Bull Pennant Pattern: Tight Coil After a Rally

The bull pennant pattern is a small symmetric triangle that forms after a sharp rally and usually resolves with another leg higher. It shares the same setup as a bull flag, but the consolidation geometry is different. Instead of a parallel channel, you get two converging trendlines that meet at a point on the right.

Key Takeaways

  • A bull pennant pairs a steep flagpole with a small symmetric triangle that compresses price into a narrow apex.
  • Bulkowski classifies pennants as short patterns of roughly three weeks or less, longer formations are treated as full triangles.
  • The most common mistake is entering inside the coil before a confirmed close above the upper trendline.
  • The measure rule projects the flagpole height from the breakout, the same way the bull flag is measured.

Key Takeaways

  • A bull pennant pairs a steep flagpole with a small symmetric triangle that compresses price into a narrow apex.
  • Bulkowski classifies pennants as short patterns of roughly three weeks or less, longer formations are treated as full triangles.
  • The most common mistake is entering inside the coil before a confirmed close above the upper trendline.
  • The measure rule projects the flagpole height from the breakout, the same way the bull flag is measured.

What It Is

A bull pennant has two parts. The flagpole is a near vertical price advance, usually a 20% move or more, that establishes the trend. The pennant is the consolidation that follows, drawn as two converging trendlines, a lower line connecting higher lows and an upper line connecting lower highs.

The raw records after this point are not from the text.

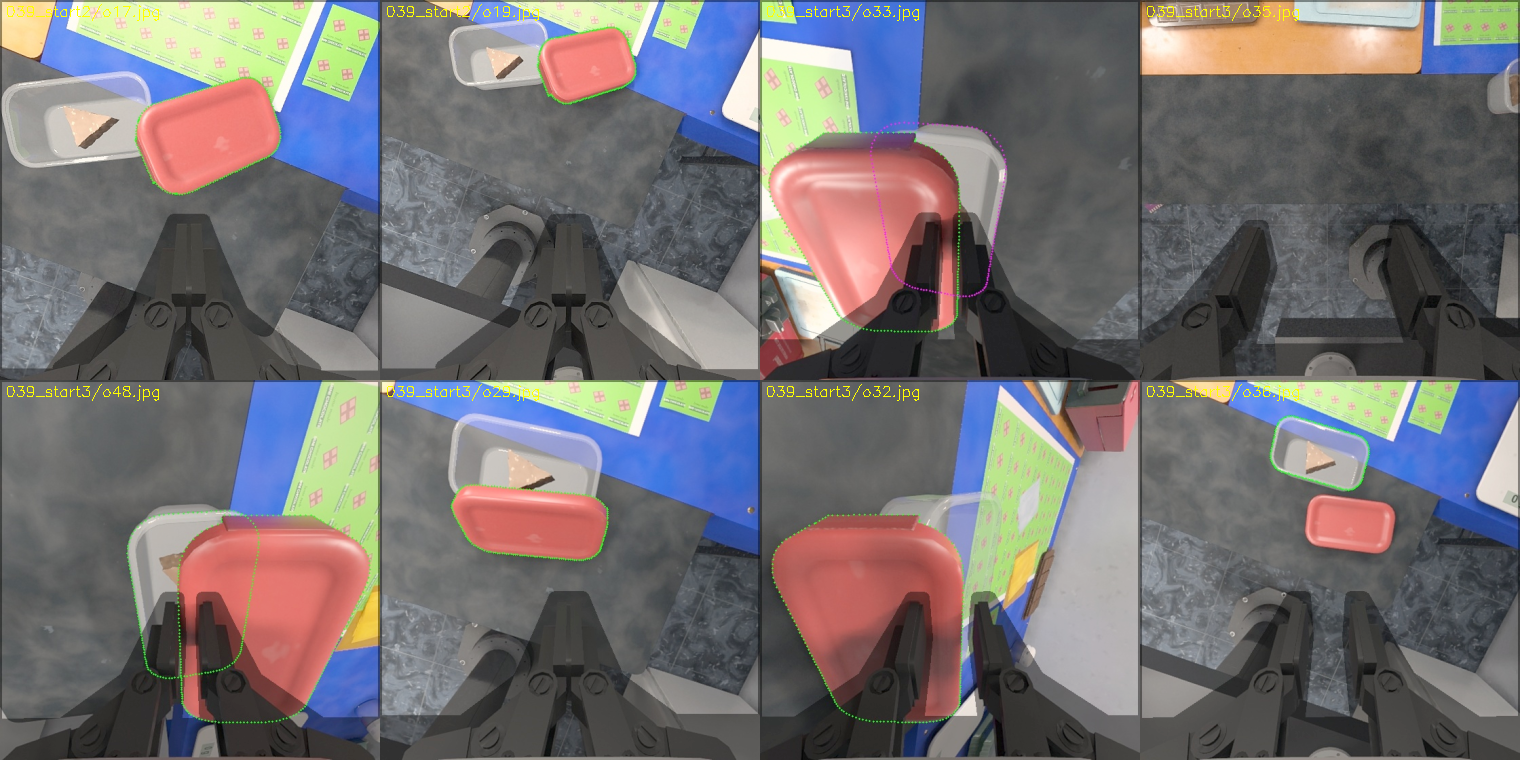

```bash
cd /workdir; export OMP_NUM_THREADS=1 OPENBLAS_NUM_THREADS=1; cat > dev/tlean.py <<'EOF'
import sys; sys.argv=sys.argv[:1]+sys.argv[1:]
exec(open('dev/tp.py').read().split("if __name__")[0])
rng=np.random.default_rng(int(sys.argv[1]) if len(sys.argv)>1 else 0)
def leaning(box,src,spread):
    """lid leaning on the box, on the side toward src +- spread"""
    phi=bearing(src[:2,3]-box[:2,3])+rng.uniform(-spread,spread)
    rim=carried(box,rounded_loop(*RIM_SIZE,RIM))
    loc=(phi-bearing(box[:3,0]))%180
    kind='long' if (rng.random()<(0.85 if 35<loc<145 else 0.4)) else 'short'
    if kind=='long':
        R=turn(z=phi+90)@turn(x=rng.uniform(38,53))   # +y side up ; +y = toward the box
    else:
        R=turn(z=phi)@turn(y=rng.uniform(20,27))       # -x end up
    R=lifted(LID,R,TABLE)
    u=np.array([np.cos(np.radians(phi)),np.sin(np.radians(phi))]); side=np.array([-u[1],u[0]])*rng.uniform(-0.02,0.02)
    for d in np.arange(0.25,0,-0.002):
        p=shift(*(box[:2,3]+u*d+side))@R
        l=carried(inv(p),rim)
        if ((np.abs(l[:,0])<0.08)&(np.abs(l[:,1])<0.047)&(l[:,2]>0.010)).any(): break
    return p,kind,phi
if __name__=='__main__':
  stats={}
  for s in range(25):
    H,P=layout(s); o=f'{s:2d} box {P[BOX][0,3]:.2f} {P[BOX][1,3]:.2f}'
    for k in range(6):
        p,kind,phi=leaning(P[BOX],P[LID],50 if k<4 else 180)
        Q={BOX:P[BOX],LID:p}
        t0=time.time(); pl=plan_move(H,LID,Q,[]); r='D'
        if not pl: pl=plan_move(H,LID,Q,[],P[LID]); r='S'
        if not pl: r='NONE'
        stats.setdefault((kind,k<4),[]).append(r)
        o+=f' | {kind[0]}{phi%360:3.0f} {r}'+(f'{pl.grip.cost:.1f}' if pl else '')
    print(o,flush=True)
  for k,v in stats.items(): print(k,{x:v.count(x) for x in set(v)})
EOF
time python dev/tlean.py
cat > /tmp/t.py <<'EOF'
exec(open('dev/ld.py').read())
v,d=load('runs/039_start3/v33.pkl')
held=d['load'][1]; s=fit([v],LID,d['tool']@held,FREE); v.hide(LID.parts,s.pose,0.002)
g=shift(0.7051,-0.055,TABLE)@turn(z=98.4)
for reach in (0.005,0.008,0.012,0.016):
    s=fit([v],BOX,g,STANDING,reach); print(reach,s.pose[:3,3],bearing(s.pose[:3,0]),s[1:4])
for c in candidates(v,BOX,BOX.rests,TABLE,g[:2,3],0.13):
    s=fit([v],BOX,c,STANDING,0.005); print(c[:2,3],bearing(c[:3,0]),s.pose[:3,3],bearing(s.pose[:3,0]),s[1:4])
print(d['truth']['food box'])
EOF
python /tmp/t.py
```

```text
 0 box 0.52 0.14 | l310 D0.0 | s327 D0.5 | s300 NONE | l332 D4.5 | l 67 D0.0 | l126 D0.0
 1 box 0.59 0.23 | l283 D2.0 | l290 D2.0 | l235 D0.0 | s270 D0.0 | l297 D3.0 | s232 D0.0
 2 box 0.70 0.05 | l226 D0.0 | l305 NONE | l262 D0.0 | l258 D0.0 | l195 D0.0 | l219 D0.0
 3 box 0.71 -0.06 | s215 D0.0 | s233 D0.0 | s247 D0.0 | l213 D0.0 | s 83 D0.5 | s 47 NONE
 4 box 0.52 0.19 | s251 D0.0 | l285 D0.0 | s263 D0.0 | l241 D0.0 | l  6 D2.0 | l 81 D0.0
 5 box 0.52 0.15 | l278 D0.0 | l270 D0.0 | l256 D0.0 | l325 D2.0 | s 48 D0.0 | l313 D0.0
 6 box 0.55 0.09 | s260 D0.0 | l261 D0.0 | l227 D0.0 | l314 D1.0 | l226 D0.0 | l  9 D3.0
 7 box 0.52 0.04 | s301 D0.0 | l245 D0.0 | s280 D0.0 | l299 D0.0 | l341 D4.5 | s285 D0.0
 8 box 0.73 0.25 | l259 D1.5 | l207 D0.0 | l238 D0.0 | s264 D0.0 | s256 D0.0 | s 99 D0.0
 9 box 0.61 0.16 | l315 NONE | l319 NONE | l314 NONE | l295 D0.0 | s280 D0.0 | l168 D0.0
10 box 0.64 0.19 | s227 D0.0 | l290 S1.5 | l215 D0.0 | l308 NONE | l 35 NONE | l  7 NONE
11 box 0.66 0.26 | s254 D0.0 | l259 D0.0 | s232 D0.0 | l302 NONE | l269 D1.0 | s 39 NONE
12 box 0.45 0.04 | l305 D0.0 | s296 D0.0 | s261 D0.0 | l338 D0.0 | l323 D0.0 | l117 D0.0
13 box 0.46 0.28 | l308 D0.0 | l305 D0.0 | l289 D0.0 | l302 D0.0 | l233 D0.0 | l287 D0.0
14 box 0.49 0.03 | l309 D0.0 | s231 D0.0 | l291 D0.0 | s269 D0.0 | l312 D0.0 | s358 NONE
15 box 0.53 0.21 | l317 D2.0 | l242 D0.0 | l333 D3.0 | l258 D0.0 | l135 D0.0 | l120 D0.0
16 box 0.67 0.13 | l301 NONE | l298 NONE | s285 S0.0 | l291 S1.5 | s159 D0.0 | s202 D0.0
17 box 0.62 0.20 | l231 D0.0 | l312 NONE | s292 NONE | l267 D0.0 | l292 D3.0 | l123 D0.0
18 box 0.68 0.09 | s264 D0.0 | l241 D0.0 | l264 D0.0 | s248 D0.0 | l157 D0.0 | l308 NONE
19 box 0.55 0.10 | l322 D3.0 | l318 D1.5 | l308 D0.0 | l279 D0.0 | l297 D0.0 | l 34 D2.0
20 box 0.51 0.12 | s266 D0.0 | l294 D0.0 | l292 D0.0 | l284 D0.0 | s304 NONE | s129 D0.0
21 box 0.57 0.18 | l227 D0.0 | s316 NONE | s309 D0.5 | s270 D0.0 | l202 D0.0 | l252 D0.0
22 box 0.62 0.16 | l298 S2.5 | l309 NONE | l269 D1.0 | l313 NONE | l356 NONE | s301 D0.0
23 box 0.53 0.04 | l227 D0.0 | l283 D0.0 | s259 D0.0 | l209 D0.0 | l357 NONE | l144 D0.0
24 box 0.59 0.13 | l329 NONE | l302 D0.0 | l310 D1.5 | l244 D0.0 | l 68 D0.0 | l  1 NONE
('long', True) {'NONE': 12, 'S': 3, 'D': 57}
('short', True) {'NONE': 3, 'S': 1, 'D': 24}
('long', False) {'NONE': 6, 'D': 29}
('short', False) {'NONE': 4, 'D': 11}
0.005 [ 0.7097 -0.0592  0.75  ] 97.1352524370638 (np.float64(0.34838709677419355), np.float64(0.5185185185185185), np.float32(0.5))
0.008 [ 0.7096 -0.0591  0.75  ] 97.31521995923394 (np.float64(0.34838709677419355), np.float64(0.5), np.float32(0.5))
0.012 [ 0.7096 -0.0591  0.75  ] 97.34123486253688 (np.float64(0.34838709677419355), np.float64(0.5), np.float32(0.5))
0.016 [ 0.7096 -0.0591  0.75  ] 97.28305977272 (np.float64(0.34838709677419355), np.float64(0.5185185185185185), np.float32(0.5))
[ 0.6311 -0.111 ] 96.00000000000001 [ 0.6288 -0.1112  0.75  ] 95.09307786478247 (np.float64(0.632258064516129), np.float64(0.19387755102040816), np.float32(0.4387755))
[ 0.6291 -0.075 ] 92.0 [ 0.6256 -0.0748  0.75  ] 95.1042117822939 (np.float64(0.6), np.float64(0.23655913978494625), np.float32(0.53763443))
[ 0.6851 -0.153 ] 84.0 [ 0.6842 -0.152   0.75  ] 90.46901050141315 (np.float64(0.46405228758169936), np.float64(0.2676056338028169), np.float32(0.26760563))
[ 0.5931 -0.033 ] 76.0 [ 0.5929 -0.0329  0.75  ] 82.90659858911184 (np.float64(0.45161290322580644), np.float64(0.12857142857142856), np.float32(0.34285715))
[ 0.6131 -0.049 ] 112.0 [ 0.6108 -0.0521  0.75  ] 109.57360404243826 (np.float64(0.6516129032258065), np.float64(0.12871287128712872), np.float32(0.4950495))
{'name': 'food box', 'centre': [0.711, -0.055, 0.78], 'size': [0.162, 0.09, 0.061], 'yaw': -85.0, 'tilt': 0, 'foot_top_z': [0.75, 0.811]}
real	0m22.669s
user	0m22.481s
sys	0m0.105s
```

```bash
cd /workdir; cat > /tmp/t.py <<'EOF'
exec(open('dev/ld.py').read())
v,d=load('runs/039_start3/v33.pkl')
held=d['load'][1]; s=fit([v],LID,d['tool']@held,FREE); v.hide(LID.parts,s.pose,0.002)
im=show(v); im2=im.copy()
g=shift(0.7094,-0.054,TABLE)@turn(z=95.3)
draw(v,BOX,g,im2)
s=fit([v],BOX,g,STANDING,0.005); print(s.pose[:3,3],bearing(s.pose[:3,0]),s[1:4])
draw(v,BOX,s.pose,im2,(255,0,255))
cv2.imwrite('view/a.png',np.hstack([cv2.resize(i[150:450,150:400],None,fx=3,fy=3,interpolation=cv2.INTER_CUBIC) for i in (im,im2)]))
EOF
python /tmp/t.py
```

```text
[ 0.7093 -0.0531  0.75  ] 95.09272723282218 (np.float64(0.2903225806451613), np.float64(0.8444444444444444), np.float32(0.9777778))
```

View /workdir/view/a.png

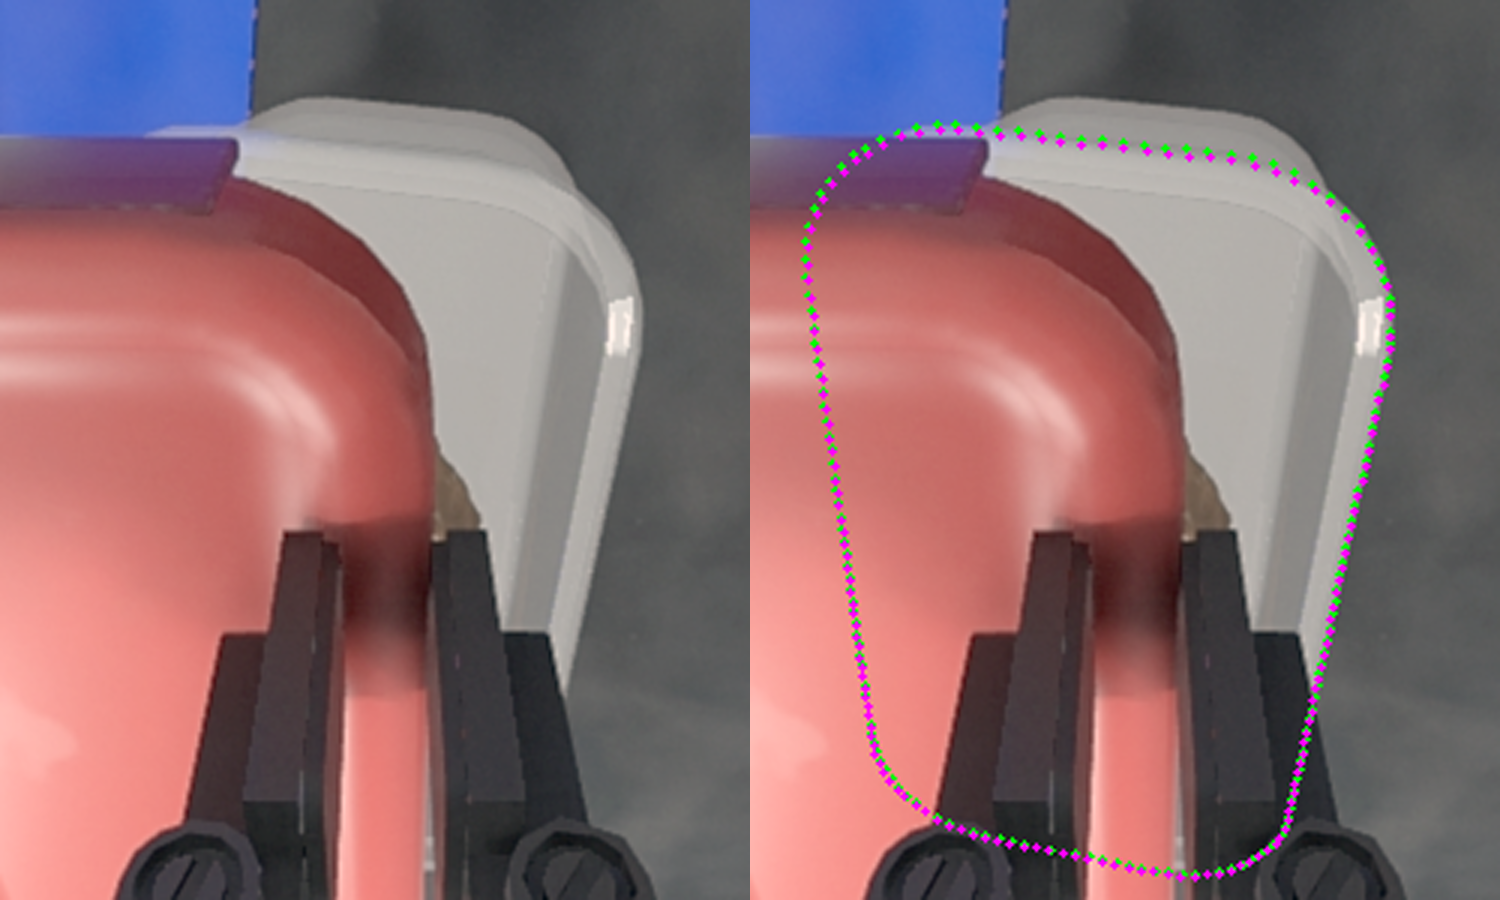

The figure looks like a small triangular flag attached to the pole. Without the pole, the same shape is just a normal symmetric triangle.

The Intuition

After a sharp rally, traders disagree about the next move. Profit takers sell into rallies, while late buyers chase dips. Each side becomes less aggressive over time, so the trading range narrows from both sides at once. Volume falls as the indecision compresses, then snaps back when the dominant trend reasserts itself.

A pennant tells you that the underlying buyers never really left, they were just waiting through a brief stalemate. The tightness of the coil is a tell that the trend is still intact.

How It Works

A textbook bull pennant has these features. The flagpole runs nearly vertically over a few days to two weeks. The pennant lasts no more than three weeks and is built from at least two lower highs and two higher lows. Volume drops sharply through the consolidation. Bulkowski notes that pennants show the strongest volume contraction of any flag or pennant variant.

The measure rule sets the target:

Target = Breakout price + (Top of flagpole - Base of flagpole)

Confirmation requires a close above the upper trendline on expanding volume. Some traders also wait for two consecutive closes above the line or use a percentage filter to cut down on false moves.

If the pennant retraces more than 50% of the flagpole, the pattern is suspect. A deep pullback signals the prior buyers may have lost conviction.

Worked Example

A stock runs from 100 to 130 in nine sessions, a 30% advance on heavy volume. Over the next two weeks it prints lower highs at 130, 128, and 126.50, with higher lows at 122, 124, and 125. Volume on the consolidation is roughly half the rally average.

Price closes at 127.50 on volume 70% above its 50-day average, breaking the upper line. Flagpole height is 30 points, so the measure rule target is 127.50 plus 30, or 157.50. A trader entering at 127.50 with a stop at 124.50, just below the most recent higher low, risks 3 for a reward of 30, ten to one on a clean run.

Common Mistakes

  1. Pennant without a flagpole. A small symmetric triangle by itself is not a pennant. The steep prior advance is what makes the pattern a continuation signal.
  2. Trading inside the coil. Entering before the breakout often leads to whipsaw. Wait for a close above the upper trendline.
  3. Holding too long after the apex. Pennants that take more than three weeks lose their statistical edge. Bulkowski's research treats those as triangles instead.
  4. Skipping volume. A pennant that compresses on rising volume is not a real pennant. The textbook pattern shows visibly drying volume through the build.
  5. Ignoring overall context. A pennant inside a broad downtrend can break either way. The continuation read is strongest when the prior trend on the larger timeframe is also bullish.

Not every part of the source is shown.